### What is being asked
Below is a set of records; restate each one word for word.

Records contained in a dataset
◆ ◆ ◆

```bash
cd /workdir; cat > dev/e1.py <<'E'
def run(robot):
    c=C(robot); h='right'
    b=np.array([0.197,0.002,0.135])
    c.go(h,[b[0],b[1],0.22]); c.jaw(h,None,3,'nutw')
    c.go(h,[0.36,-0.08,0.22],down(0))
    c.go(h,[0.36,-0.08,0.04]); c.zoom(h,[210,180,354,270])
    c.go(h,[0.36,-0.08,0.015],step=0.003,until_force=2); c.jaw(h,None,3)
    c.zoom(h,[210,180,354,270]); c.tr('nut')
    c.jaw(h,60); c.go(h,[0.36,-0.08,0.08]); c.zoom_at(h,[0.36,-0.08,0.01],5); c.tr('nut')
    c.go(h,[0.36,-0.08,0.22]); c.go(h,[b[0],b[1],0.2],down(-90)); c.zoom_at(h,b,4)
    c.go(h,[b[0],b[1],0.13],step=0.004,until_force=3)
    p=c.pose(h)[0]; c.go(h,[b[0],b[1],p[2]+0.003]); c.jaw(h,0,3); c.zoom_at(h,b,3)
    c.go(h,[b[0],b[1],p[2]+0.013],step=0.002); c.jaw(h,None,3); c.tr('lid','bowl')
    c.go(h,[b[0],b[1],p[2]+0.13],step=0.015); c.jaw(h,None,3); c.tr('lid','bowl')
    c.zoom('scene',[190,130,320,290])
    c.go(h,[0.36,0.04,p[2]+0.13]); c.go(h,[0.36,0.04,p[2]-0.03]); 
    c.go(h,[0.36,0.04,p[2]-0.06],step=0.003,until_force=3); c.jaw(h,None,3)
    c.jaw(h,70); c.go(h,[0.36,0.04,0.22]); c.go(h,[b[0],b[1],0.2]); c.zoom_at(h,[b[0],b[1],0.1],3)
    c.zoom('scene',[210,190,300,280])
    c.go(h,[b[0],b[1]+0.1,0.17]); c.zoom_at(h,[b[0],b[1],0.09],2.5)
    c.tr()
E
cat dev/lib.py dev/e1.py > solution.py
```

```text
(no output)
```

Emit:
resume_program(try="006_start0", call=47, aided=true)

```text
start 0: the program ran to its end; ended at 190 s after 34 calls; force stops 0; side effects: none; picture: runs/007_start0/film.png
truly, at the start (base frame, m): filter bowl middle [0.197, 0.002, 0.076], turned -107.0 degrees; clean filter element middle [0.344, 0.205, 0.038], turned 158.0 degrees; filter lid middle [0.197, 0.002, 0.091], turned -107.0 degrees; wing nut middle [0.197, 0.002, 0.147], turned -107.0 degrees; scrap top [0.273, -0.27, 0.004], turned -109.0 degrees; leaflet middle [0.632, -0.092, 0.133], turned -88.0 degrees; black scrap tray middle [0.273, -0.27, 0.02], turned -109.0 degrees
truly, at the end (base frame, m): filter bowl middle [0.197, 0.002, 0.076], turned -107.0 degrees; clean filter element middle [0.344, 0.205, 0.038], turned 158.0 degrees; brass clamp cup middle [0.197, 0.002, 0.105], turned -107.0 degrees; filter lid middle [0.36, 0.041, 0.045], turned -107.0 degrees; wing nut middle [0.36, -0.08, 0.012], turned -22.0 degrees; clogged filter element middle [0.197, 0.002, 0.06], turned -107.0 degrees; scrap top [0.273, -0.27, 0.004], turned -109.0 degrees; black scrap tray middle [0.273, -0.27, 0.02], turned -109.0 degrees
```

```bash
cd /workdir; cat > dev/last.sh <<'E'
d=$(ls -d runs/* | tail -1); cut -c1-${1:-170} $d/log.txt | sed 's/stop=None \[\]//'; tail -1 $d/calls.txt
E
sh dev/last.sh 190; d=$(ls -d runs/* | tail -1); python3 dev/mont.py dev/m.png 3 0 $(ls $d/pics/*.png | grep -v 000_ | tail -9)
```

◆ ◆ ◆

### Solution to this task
```bash
cd /workdir; cat > dev/e1.py <<'E'
def run(robot):
    c=C(robot); h='right'
    b=np.array([0.197,0.002,0.135])
    c.go(h,[b[0],b[1],0.22]); c.jaw(h,None,3,'nutw')
    c.go(h,[0.36,-0.08,0.22],down(0))
    c.go(h,[0.36,-0.08,0.04]); c.zoom(h,[210,180,354,270])
    c.go(h,[0.36,-0.08,0.015],step=0.003,until_force=2); c.jaw(h,None,3)
    c.zoom(h,[210,180,354,270]); c.tr('nut')
    c.jaw(h,60); c.go(h,[0.36,-0.08,0.08]); c.zoom_at(h,[0.36,-0.08,0.01],5); c.tr('nut')
    c.go(h,[0.36,-0.08,0.22]); c.go(h,[b[0],b[1],0.2],down(-90)); c.zoom_at(h,b,4)
    c.go(h,[b[0],b[1],0.13],step=0.004,until_force=3)
    p=c.pose(h)[0]; c.go(h,[b[0],b[1],p[2]+0.003]); c.jaw(h,0,3); c.zoom_at(h,b,3)
    c.go(h,[b[0],b[1],p[2]+0.013],step=0.002); c.jaw(h,None,3); c.tr('lid','bowl')
    c.go(h,[b[0],b[1],p[2]+0.13],step=0.015); c.jaw(h,None,3); c.tr('lid','bowl')
    c.zoom('scene',[190,130,320,290])
    c.go(h,[0.36,0.04,p[2]+0.13]); c.go(h,[0.36,0.04,p[2]-0.03]); 
    c.go(h,[0.36,0.04,p[2]-0.06],step=0.003,until_force=3); c.jaw(h,None,3)
    c.jaw(h,70); c.go(h,[0.36,0.04,0.22]); c.go(h,[b[0],b[1],0.2]); c.zoom_at(h,[b[0],b[1],0.1],3)
    c.zoom('scene',[210,190,300,280])
    c.go(h,[b[0],b[1]+0.1,0.17]); c.zoom_at(h,[b[0],b[1],0.09],2.5)
    c.tr()
E
cat dev/lib.py dev/e1.py > solution.py
```

```text
(no output)
```

Emit:
resume_program(try="006_start0", call=47, aided=true)

```text
start 0: the program ran to its end; ended at 190 s after 34 calls; force stops 0; side effects: none; picture: runs/007_start0/film.png
truly, at the start (base frame, m): filter bowl middle [0.197, 0.002, 0.076], turned -107.0 degrees; clean filter element middle [0.344, 0.205, 0.038], turned 158.0 degrees; filter lid middle [0.197, 0.002, 0.091], turned -107.0 degrees; wing nut middle [0.197, 0.002, 0.147], turned -107.0 degrees; scrap top [0.273, -0.27, 0.004], turned -109.0 degrees; leaflet middle [0.632, -0.092, 0.133], turned -88.0 degrees; black scrap tray middle [0.273, -0.27, 0.02], turned -109.0 degrees
truly, at the end (base frame, m): filter bowl middle [0.197, 0.002, 0.076], turned -107.0 degrees; clean filter element middle [0.344, 0.205, 0.038], turned 158.0 degrees; brass clamp cup middle [0.197, 0.002, 0.105], turned -107.0 degrees; filter lid middle [0.36, 0.041, 0.045], turned -107.0 degrees; wing nut middle [0.36, -0.08, 0.012], turned -22.0 degrees; clogged filter element middle [0.197, 0.002, 0.06], turned -107.0 degrees; scrap top [0.273, -0.27, 0.004], turned -109.0 degrees; black scrap tray middle [0.273, -0.27, 0.02], turned -109.0 degrees
```

```bash
cd /workdir; cat > dev/last.sh <<'E'
d=$(ls -d runs/* | tail -1); cut -c1-${1:-170} $d/log.txt | sed 's/stop=None \[\]//'; tail -1 $d/calls.txt
E
sh dev/last.sh 190; d=$(ls -d runs/* | tail -1); python3 dev/mont.py dev/m.png 3 0 $(ls $d/pics/*.png | grep -v 000_ | tail -9)
```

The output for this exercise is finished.